Debt advisers, including StepChange, often emphasise that the most effective method is the one a person can realistically stick to over time. For Chloe, consistency matters more than perfection.

Practical Steps to Stop the Cycle of Impulse Spending

Before Chloe can fully reduce her debt, she needs to reduce new spending. The first step is friction.

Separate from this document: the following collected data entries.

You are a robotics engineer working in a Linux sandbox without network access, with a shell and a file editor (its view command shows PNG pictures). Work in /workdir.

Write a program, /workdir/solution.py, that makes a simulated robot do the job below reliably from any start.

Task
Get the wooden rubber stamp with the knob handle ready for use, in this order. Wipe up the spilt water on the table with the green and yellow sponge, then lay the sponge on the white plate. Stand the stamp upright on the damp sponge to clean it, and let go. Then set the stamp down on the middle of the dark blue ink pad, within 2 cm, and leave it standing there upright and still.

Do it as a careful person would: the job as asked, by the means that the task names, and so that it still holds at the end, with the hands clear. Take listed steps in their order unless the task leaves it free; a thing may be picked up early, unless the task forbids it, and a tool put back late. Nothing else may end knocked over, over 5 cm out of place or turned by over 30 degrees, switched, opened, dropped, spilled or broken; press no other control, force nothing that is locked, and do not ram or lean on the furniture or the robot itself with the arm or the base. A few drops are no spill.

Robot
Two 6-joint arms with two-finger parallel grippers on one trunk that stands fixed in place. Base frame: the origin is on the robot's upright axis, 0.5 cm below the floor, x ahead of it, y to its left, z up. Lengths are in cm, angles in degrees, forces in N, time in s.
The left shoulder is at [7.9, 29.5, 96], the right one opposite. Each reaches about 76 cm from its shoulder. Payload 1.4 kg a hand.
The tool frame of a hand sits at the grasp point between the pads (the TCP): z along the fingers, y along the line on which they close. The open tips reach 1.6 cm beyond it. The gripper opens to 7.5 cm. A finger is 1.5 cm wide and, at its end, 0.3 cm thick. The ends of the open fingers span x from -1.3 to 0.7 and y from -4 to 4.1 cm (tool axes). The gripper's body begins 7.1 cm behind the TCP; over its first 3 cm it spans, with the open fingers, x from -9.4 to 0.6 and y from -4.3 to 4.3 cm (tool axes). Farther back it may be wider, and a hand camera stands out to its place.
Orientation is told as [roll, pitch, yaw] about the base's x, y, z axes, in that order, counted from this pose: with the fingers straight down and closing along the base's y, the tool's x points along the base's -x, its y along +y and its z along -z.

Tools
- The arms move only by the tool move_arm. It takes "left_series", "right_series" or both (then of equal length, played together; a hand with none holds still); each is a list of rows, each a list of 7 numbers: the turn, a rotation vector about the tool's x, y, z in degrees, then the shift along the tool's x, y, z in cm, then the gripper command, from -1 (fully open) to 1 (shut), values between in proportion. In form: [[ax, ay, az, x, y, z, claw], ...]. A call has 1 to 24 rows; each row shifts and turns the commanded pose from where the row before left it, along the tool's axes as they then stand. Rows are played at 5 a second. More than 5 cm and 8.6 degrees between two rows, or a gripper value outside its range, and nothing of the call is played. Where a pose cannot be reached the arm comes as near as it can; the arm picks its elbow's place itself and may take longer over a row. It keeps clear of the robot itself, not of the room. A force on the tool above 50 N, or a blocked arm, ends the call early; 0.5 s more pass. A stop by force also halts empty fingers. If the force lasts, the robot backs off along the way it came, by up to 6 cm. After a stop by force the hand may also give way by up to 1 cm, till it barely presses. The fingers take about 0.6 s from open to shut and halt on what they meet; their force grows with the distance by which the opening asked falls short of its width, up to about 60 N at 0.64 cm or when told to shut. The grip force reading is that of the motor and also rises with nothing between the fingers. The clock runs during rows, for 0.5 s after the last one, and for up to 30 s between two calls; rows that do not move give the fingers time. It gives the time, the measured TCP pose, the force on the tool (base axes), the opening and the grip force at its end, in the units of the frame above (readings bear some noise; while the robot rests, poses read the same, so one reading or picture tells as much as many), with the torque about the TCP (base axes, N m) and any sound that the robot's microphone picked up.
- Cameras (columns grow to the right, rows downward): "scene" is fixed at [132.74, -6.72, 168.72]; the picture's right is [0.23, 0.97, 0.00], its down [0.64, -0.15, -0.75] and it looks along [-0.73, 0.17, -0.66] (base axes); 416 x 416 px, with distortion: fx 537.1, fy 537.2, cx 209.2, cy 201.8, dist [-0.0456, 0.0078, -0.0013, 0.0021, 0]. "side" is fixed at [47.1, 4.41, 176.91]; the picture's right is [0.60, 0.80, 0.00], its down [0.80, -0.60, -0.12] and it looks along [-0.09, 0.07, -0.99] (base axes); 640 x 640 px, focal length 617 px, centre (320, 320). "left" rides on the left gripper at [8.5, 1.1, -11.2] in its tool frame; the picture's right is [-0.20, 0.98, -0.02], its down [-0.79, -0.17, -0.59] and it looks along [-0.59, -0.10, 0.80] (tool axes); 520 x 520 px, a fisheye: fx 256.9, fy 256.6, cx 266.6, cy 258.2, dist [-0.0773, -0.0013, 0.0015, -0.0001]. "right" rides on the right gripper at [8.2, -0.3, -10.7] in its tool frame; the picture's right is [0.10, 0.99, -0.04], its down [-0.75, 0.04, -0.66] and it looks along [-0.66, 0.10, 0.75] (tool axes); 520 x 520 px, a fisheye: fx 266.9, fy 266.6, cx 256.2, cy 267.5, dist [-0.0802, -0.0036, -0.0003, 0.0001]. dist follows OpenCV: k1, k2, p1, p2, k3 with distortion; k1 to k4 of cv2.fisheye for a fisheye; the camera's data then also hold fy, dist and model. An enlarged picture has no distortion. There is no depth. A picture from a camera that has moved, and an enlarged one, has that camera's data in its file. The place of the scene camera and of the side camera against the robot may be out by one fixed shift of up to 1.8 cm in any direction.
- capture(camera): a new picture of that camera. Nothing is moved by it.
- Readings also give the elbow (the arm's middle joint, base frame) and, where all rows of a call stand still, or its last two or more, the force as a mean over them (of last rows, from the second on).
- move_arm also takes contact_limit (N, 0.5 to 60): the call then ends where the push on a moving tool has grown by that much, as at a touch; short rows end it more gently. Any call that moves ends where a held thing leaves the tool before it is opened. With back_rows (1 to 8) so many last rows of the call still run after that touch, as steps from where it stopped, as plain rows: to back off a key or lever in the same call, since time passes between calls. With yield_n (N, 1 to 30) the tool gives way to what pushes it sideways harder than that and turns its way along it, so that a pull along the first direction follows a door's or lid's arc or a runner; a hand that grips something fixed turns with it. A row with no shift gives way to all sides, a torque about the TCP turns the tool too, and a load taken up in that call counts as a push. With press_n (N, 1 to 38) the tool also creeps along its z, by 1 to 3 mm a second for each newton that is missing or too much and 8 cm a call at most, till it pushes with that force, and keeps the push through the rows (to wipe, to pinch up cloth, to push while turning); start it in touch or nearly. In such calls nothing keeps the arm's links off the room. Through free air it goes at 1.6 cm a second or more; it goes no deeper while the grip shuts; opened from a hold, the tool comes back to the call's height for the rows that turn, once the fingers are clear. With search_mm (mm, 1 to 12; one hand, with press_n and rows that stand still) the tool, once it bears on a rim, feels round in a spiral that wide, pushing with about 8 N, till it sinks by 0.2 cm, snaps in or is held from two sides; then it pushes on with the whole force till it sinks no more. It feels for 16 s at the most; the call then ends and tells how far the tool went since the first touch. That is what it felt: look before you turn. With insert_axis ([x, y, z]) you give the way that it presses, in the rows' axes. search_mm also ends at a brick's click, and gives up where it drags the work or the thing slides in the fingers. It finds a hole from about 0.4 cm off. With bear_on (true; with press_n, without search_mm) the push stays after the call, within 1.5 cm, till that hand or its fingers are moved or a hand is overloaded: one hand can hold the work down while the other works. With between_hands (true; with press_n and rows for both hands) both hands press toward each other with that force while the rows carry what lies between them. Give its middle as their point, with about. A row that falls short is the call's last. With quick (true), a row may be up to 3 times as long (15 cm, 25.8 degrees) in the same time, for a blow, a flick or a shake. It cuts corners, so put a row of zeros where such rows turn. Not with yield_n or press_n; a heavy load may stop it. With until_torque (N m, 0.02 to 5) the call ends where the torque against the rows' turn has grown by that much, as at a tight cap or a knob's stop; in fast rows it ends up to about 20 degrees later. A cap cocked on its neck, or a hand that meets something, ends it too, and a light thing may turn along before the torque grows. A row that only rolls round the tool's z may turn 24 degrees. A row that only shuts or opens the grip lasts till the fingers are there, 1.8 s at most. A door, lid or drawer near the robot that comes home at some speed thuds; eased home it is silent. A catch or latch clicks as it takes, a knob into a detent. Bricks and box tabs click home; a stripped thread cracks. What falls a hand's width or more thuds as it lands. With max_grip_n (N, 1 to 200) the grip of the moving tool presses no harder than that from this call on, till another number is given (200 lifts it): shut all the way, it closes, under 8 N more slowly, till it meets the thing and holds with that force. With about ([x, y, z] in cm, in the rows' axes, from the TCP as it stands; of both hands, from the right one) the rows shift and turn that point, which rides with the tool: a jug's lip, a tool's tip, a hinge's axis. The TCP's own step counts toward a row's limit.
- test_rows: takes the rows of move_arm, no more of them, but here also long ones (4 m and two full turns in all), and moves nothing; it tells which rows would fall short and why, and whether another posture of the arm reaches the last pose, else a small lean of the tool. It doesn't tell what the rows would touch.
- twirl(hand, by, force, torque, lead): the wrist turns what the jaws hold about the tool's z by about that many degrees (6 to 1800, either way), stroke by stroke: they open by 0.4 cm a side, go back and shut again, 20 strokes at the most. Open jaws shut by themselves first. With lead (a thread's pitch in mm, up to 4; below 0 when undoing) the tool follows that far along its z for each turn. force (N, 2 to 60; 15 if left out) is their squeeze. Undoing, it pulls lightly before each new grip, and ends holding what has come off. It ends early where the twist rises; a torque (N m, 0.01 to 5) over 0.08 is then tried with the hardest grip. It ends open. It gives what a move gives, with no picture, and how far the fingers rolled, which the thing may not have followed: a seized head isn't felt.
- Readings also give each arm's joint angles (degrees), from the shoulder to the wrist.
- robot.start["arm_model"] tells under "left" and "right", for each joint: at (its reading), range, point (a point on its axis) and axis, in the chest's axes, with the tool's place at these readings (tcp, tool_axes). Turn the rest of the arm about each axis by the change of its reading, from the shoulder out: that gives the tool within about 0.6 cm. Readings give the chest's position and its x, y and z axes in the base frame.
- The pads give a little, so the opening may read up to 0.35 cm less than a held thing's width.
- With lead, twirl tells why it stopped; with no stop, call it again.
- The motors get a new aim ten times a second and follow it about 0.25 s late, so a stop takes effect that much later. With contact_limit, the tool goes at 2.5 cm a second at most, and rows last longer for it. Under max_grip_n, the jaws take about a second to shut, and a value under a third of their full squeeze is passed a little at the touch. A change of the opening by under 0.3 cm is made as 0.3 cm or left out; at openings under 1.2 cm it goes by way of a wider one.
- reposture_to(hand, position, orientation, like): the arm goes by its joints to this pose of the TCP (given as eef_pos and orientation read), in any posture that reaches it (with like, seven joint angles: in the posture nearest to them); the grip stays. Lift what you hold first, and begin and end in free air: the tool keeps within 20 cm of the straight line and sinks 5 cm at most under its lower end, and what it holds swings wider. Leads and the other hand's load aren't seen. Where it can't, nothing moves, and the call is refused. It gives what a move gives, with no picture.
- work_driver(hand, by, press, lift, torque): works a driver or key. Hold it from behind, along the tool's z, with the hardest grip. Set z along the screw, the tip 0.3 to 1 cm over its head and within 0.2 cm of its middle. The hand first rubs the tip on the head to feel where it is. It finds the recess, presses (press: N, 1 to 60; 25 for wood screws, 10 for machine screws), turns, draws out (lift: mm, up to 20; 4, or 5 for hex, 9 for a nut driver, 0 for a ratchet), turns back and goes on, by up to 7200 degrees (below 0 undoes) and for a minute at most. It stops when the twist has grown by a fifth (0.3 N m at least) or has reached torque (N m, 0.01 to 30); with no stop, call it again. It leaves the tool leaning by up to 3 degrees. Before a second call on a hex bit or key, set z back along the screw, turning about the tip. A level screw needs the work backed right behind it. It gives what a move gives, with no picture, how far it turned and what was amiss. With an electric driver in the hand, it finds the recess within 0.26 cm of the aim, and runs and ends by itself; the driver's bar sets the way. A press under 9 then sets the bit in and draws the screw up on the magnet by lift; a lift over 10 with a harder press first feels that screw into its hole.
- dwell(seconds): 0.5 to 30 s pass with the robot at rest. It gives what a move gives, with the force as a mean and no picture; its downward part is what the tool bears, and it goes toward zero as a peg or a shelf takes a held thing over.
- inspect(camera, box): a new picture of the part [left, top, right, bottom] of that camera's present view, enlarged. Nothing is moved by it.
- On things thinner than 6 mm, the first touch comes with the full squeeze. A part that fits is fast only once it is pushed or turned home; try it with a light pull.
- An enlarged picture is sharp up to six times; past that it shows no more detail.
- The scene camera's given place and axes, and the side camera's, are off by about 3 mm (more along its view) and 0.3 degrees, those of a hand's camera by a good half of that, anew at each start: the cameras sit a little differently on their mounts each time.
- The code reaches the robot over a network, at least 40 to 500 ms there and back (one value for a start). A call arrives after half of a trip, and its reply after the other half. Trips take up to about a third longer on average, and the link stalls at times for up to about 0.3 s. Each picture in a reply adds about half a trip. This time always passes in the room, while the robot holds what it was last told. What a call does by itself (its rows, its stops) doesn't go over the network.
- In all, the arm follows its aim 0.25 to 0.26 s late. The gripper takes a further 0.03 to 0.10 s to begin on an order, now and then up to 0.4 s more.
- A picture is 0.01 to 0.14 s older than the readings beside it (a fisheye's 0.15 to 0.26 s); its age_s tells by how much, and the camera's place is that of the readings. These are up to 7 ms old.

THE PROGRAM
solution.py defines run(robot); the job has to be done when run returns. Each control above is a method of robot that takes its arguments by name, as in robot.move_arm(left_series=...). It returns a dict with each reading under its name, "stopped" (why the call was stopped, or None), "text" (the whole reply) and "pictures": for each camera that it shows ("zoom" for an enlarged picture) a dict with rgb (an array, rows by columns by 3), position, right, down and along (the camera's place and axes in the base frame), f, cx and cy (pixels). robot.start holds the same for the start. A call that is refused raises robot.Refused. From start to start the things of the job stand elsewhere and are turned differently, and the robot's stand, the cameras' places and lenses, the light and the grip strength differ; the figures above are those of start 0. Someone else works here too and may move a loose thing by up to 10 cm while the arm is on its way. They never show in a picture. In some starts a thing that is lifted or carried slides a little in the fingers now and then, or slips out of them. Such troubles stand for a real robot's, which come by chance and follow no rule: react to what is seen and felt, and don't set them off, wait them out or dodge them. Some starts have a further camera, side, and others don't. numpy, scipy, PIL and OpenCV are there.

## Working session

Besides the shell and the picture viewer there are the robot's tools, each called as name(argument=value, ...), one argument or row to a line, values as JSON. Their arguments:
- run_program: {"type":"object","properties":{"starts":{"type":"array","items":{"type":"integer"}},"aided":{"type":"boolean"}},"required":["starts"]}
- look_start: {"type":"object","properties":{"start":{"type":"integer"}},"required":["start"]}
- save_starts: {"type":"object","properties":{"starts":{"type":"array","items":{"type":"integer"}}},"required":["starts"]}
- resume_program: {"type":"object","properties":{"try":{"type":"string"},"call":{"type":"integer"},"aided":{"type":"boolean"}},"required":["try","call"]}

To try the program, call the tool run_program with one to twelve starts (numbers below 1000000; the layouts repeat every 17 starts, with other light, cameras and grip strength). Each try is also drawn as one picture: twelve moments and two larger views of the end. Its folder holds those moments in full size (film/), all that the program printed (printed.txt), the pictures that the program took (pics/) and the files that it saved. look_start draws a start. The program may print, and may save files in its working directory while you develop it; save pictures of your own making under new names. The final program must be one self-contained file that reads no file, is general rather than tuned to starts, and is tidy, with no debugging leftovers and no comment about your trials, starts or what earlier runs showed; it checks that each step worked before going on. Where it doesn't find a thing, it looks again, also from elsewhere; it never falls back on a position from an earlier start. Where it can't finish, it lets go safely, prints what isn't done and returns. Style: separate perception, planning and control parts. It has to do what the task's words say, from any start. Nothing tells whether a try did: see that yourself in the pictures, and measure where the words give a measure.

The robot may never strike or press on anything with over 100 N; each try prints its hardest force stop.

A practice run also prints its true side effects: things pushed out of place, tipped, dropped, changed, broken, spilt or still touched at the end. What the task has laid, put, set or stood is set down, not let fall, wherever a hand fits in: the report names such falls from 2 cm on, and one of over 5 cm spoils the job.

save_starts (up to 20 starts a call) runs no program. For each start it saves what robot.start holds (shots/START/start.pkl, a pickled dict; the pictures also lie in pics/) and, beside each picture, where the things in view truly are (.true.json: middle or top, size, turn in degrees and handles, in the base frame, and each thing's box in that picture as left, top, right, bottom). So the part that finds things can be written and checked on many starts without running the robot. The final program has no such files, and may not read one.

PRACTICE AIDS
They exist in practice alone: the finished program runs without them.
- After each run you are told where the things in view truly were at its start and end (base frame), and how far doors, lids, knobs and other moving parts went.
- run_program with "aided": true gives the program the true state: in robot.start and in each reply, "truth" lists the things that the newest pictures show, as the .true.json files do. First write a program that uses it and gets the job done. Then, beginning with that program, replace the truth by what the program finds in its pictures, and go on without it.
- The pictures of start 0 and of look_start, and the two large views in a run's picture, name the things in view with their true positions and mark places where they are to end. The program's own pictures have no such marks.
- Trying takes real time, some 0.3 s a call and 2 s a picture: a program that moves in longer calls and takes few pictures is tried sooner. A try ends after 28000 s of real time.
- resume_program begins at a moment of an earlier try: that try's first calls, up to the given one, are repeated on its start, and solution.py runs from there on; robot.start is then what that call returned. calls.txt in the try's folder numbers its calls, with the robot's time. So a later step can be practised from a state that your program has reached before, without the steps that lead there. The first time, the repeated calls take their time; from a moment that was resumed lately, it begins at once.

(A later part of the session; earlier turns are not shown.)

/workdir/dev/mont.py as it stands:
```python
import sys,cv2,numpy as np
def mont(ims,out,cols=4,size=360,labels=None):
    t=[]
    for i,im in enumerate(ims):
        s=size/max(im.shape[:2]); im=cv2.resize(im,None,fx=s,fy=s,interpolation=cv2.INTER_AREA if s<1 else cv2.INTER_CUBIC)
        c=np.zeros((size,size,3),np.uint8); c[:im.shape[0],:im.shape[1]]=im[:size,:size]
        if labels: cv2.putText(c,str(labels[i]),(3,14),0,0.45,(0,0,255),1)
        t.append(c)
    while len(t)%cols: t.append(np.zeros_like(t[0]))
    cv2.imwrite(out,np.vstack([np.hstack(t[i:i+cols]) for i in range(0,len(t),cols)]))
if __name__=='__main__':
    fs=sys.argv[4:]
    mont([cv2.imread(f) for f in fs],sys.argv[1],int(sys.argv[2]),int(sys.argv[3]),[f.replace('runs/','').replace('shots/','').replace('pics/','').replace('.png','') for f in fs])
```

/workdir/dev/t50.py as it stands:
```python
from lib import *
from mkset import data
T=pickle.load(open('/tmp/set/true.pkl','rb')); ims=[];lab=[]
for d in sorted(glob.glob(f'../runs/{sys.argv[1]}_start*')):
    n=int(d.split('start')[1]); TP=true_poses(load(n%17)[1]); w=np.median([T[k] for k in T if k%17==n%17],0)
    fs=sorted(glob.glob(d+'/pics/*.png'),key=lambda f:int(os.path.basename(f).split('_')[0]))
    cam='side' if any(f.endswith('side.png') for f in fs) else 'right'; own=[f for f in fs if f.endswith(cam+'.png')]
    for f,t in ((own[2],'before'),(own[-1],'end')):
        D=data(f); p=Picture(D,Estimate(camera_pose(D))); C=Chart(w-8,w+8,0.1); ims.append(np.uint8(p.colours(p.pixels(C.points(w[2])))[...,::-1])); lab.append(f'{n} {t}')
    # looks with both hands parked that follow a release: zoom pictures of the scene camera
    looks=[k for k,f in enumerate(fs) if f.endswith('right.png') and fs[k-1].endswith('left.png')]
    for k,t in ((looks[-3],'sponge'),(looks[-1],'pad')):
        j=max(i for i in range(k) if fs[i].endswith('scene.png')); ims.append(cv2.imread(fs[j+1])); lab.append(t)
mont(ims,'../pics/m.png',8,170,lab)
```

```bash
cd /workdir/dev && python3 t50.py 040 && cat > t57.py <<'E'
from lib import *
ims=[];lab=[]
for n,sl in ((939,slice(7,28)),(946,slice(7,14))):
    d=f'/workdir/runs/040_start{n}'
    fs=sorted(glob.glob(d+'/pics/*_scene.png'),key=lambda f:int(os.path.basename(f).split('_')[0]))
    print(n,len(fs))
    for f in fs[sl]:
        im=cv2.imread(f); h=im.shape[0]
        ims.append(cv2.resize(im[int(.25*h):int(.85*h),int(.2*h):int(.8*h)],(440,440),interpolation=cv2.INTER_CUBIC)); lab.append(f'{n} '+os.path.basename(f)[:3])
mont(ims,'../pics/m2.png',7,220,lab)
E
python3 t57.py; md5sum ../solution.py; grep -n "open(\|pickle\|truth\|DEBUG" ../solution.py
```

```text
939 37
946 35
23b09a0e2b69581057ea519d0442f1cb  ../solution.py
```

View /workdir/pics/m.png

Removing saved card details from devices and websites adds a pause between wanting and buying. That pause can interrupt impulsive decisions. The second step is the 24-hour rule. If Chloe wants something, she places it in her basket but waits a full day before purchasing. Often, the urge passes once the emotional spike fades.

She also reduces triggers by deleting shopping apps and turning off promotional notifications. These are not dramatic changes. But they disrupt automatic behaviour patterns that have built up over time.

Letting Tools Do Some of the Thinking

Chloe is also trying to remove pressure from daily decisions. HyperJar helps users divide money into visual 'pots' for different spending areas.

Plum can automatically move small amounts into savings without manual effort. Snoop tracks spending patterns in the background and highlights where money is going. These tools do not replace discipline. But they reduce the number of decisions Chloe has to make in real time, which is often where things go wrong.

Support That Is Designed for Situations Like This

Chloe is also being encouraged to seek structured debt support rather than managing it alone. StepChange and National Debtline both offer free, confidential advice and can help people set up repayment plans with creditors.

StepChange research highlights that many neurodivergent people face barriers in managing debt, including overwhelm, difficulty tracking multiple accounts, and communication challenges with creditors. The organisations stress that support systems need to adapt to different ways of thinking and processing information. For Chloe, that feels important. Not as a label. But as a way of making progress possible.

Chloe does not expect an overnight fix. Her progress is smaller and more practical. One cleared card. One avoided impulse purchase. One day she waited instead of buying immediately. These changes are not dramatic. But they are visible. And for the first time in a long time, her debt is not just staying the same. It is starting, slowly, to move in the right direction.